L’onnipotenza del sentimento ossia il mistero della preghiera.

  • Perciò l’oggetto caratteristico della fede è il miracolo, fede è fede nel miracolo, fede e miracolo sono assolutamente inscindibili (140).
  • Il miracolo scaturisce dal sentimento, e finisce nel sentimento. Il modo stesso in cui è narrato rivela questa sua origine. La narrazione che gli si conviene è soltanto la narrazione sentimentale - Il mistero della fede il mistero del miracolo.
  • Infatti il miracolo, esaminato attentamente, null’altro esprime se non appunto la potenza taumaturgica della fantasia, che senza contraddizione adempie tutti i desideri del cuore (148).
  • I dogmi fondamentali del cristianesimo sono desideri appagati del cuore, l’essenza del cristianesimo è l’essenza dei sentimenti che albergano nel nostro cuore.

Il mistero di Cristo o del Dio personale (154).

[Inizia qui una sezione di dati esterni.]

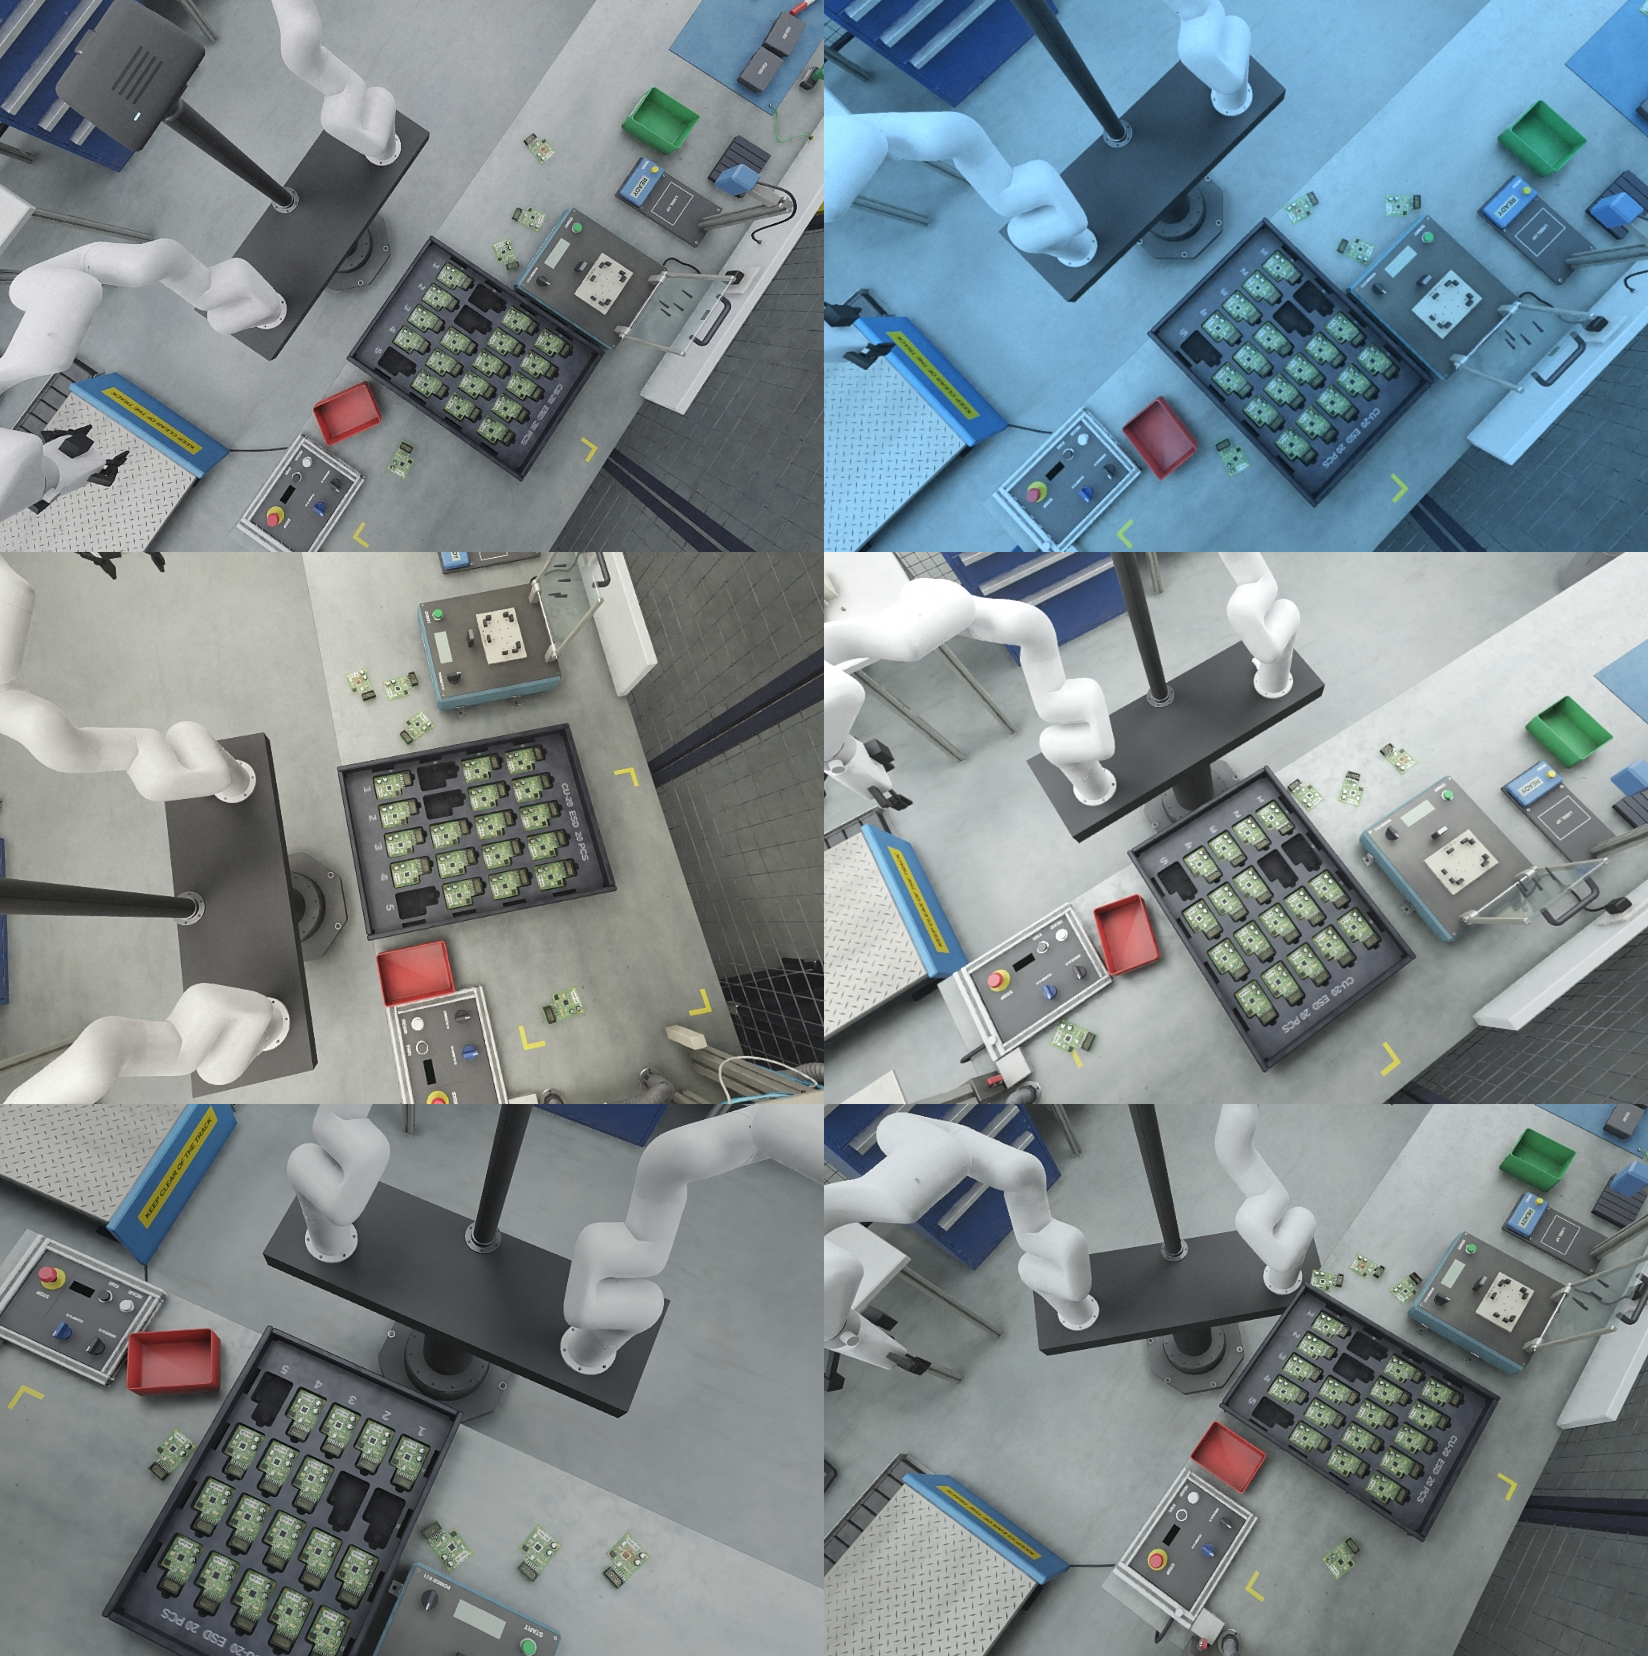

  • Cristo è Dio che si è fatto conoscere di persona, Cristo è perciò la beata certezza che Dio esiste e che è così come il cuore lo vuole, come il cuore ha bisogno che sia. […] In lui si rivela il mistero del sentimento religioso: si rivela però nel caratteristico linguaggio allegorico della religione. […] A questo riguardo si ha il pieno diritto di definire la religione cristiana la religione assoluta, perfetta (159).
  • Il concetto di specie scomparve col cristianesimo, e con esso il significato della vita di specie. È - questa - una nuova conferma di ciò che abbiamo asserito osservando che il cristianesimo non ha in sé il principio della cultura.

L’AUTORE

Ludwig Feuerbach (Landshut, Baviera, 28/7/1804 - Rechenberg 13/9/1872) fu un filosofo tedesco, tra i più autorevoli rappresentanti della «sinistra» hegeliana, criticò il pensiero del maestro nei Princìpi della filosofia dell’avvenire. La filosofia cessa di essere «teologia» e diventa totalmente «antropologia», umanismo puro, naturalmente ateista. E così funziona la religione, analizzata e sviscerata - come mai prima di lui - in opere rivoluzionarie come L’essenza della religione, L’essenza del cristianesimo, La morte e l’immortalità.